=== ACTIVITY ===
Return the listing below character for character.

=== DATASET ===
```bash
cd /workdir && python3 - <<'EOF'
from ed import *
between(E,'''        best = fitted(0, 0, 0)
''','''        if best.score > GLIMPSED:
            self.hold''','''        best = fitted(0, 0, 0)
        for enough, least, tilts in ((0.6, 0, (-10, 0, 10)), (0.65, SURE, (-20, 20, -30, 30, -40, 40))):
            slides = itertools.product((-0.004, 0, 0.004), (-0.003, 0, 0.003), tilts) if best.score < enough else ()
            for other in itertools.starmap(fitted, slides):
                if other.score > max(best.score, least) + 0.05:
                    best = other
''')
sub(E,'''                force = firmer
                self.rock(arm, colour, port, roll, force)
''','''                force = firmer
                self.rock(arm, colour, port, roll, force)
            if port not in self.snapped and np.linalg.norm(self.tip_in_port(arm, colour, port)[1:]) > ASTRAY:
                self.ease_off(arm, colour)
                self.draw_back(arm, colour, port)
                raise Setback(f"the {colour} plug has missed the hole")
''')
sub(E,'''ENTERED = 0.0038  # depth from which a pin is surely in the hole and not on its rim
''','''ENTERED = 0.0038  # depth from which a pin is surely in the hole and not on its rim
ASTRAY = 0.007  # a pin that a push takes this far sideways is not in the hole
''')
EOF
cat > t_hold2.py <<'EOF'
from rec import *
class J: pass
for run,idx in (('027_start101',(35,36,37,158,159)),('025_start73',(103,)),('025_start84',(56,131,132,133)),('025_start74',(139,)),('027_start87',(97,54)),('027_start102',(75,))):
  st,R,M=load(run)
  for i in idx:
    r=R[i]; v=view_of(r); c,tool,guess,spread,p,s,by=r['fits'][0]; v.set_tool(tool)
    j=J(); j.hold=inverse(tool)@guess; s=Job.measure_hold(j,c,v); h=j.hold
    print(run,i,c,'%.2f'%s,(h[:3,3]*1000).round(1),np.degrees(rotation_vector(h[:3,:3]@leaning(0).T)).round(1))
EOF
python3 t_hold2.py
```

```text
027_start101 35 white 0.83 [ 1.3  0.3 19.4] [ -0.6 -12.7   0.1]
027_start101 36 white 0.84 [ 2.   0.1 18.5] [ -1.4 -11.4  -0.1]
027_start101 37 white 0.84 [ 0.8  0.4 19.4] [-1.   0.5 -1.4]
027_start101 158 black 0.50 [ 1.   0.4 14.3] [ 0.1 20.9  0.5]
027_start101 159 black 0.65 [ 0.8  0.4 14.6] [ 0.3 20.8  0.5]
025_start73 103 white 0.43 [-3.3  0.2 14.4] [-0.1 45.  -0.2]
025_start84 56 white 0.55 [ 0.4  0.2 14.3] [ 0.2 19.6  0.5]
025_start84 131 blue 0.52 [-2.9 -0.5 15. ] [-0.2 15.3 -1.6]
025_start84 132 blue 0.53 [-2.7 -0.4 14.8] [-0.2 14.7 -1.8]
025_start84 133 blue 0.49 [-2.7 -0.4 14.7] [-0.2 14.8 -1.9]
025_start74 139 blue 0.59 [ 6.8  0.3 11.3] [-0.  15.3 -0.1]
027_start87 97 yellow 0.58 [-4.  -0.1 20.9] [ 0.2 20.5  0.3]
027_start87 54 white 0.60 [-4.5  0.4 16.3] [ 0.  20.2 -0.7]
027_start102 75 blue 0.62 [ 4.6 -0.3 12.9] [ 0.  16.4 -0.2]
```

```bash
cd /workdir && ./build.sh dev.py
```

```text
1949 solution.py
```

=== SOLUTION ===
```bash
cd /workdir && python3 - <<'EOF'
from ed import *
between(E,'''        best = fitted(0, 0, 0)
''','''        if best.score > GLIMPSED:
            self.hold''','''        best = fitted(0, 0, 0)
        for enough, least, tilts in ((0.6, 0, (-10, 0, 10)), (0.65, SURE, (-20, 20, -30, 30, -40, 40))):
            slides = itertools.product((-0.004, 0, 0.004), (-0.003, 0, 0.003), tilts) if best.score < enough else ()
            for other in itertools.starmap(fitted, slides):
                if other.score > max(best.score, least) + 0.05:
                    best = other
''')
sub(E,'''                force = firmer
                self.rock(arm, colour, port, roll, force)
''','''                force = firmer
                self.rock(arm, colour, port, roll, force)
            if port not in self.snapped and np.linalg.norm(self.tip_in_port(arm, colour, port)[1:]) > ASTRAY:
                self.ease_off(arm, colour)
                self.draw_back(arm, colour, port)
                raise Setback(f"the {colour} plug has missed the hole")
''')
sub(E,'''ENTERED = 0.0038  # depth from which a pin is surely in the hole and not on its rim
''','''ENTERED = 0.0038  # depth from which a pin is surely in the hole and not on its rim
ASTRAY = 0.007  # a pin that a push takes this far sideways is not in the hole
''')
EOF
cat > t_hold2.py <<'EOF'
from rec import *
class J: pass
for run,idx in (('027_start101',(35,36,37,158,159)),('025_start73',(103,)),('025_start84',(56,131,132,133)),('025_start74',(139,)),('027_start87',(97,54)),('027_start102',(75,))):
  st,R,M=load(run)
  for i in idx:
    r=R[i]; v=view_of(r); c,tool,guess,spread,p,s,by=r['fits'][0]; v.set_tool(tool)
    j=J(); j.hold=inverse(tool)@guess; s=Job.measure_hold(j,c,v); h=j.hold
    print(run,i,c,'%.2f'%s,(h[:3,3]*1000).round(1),np.degrees(rotation_vector(h[:3,:3]@leaning(0).T)).round(1))
EOF
python3 t_hold2.py
```

```text
027_start101 35 white 0.83 [ 1.3  0.3 19.4] [ -0.6 -12.7   0.1]
027_start101 36 white 0.84 [ 2.   0.1 18.5] [ -1.4 -11.4  -0.1]
027_start101 37 white 0.84 [ 0.8  0.4 19.4] [-1.   0.5 -1.4]
027_start101 158 black 0.50 [ 1.   0.4 14.3] [ 0.1 20.9  0.5]
027_start101 159 black 0.65 [ 0.8  0.4 14.6] [ 0.3 20.8  0.5]
025_start73 103 white 0.43 [-3.3  0.2 14.4] [-0.1 45.  -0.2]
025_start84 56 white 0.55 [ 0.4  0.2 14.3] [ 0.2 19.6  0.5]
025_start84 131 blue 0.52 [-2.9 -0.5 15. ] [-0.2 15.3 -1.6]
025_start84 132 blue 0.53 [-2.7 -0.4 14.8] [-0.2 14.7 -1.8]
025_start84 133 blue 0.49 [-2.7 -0.4 14.7] [-0.2 14.8 -1.9]
025_start74 139 blue 0.59 [ 6.8  0.3 11.3] [-0.  15.3 -0.1]
027_start87 97 yellow 0.58 [-4.  -0.1 20.9] [ 0.2 20.5  0.3]
027_start87 54 white 0.60 [-4.5  0.4 16.3] [ 0.  20.2 -0.7]
027_start102 75 blue 0.62 [ 4.6 -0.3 12.9] [ 0.  16.4 -0.2]
```

```bash
cd /workdir && ./build.sh dev.py
```

```text
1949 solution.py
```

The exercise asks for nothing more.